Celebrating the resilience of female entrepreneurs on International Women’s Day

Sehra Bindal is the owner of Veg-In YYC Café, a vegan take on homestyle Indian cuisine. As a female entrepreneur, she says International Women’s Day is an opportunity to come together as a community, especially during the pandemic.

“I think everybody should support local because it’s grassroots and it’s who we are. When you support local, you support everybody who is connected, and that means whole families with kids. In times like this, people do come together. I have seen my customers support me whenever they can. When I go to eat out, I go to local places. We all have to give back. I can’t expect support and not give back. It’s a chain reaction. The whole chain connects and helps each other. Local suppliers, local producers, local food, local people.”

Before opening her small downtown takeout eatery five years ago, Bindal worked in real estate, studied hotel and restaurant management and owned other restaurants since first coming to Canada in 1994. She says she knows first-hand the challenges female entrepreneurs are facing.

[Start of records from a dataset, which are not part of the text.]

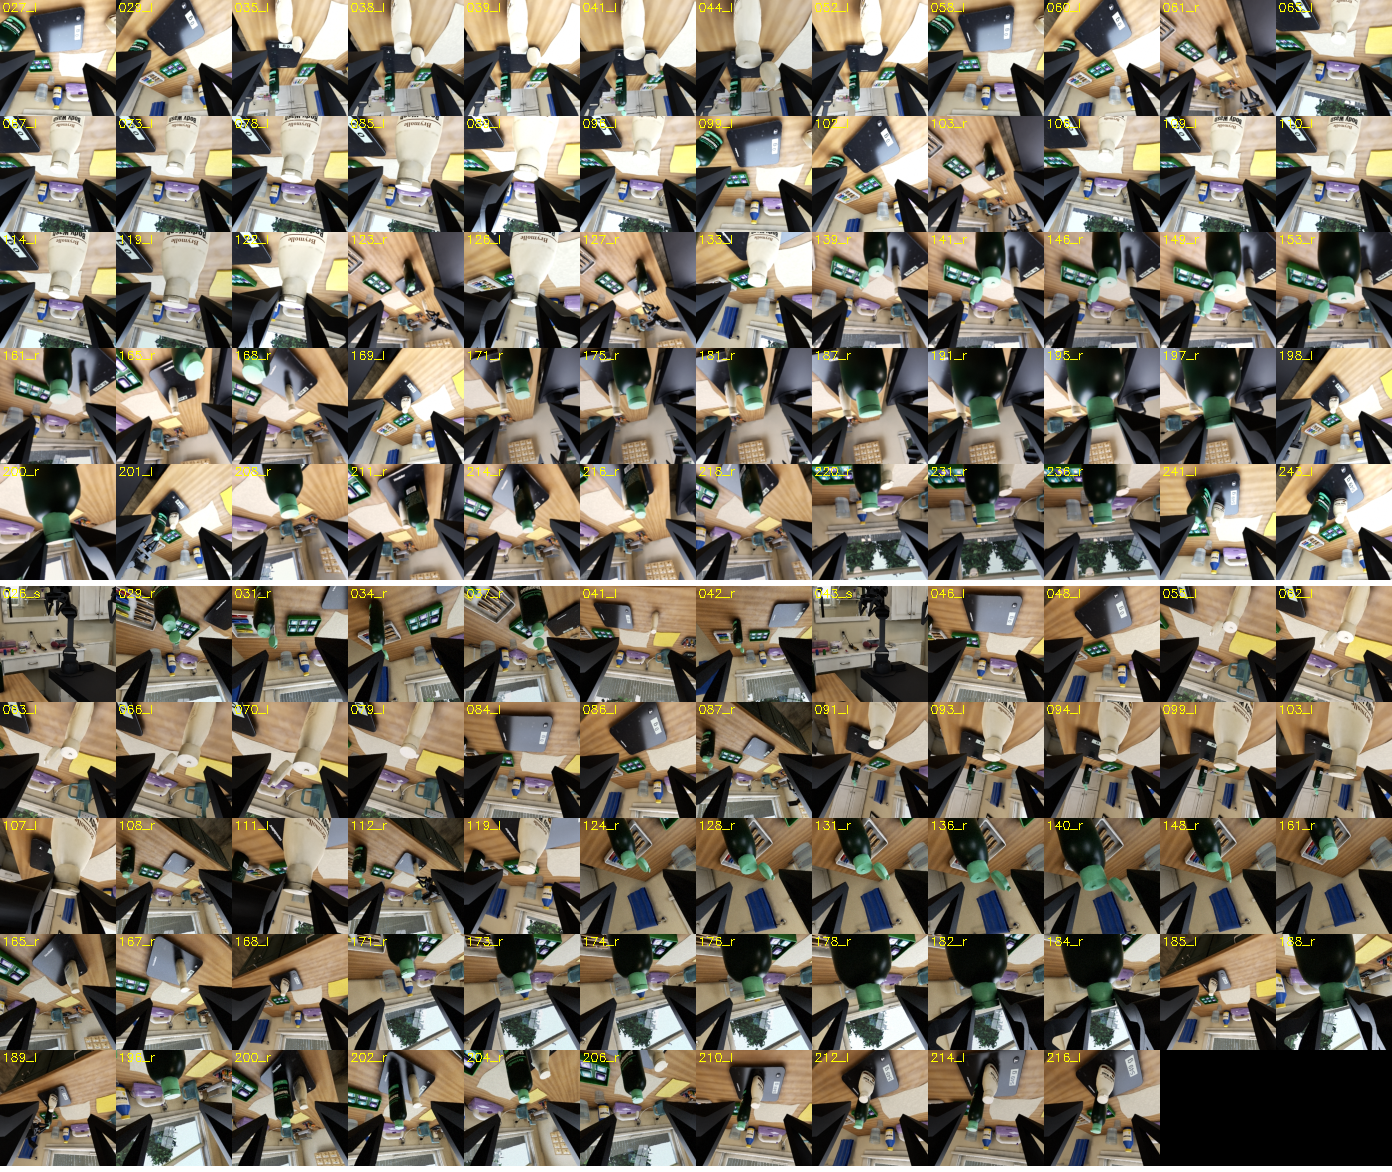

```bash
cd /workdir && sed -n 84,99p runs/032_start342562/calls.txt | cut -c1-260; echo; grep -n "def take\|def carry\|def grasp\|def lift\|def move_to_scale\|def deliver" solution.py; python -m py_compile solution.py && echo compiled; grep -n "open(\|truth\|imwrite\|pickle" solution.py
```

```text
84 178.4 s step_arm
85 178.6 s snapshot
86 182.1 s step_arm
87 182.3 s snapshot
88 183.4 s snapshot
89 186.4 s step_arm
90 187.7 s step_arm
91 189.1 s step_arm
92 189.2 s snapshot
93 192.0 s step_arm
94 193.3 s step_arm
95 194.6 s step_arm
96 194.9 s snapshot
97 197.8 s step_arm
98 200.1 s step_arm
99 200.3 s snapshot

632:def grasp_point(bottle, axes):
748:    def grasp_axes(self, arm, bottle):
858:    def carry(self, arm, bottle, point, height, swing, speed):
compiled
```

“This is my baby. This business I opened from scratch. It’s a family business. My family came together and helped me build this. Families should support women to get out more and do what they want to do. I always come back to my family, if it wasn’t for my husband and children I couldn’t have done what I’ve done. Women have more responsibility because the whole family revolves around women. International Women’s Day means that women are being acknowledged, we are strong pillars of the community. We are resilient and I don’t think we get enough credit. Women can do anything.”

Bindal’s menu specializes in vegan versions of burgers, samosas, bowls and burritos. She contributes to local causes through her cooking, helping to feed the hungry by donating meals or more recently helping to stock the Calgary Community Fridge, a local effort collecting healthy food for those in need.

“I feel it’s my duty as a business to give back. When you have a business and you can, give back. Calgary people are nice; they always give back.”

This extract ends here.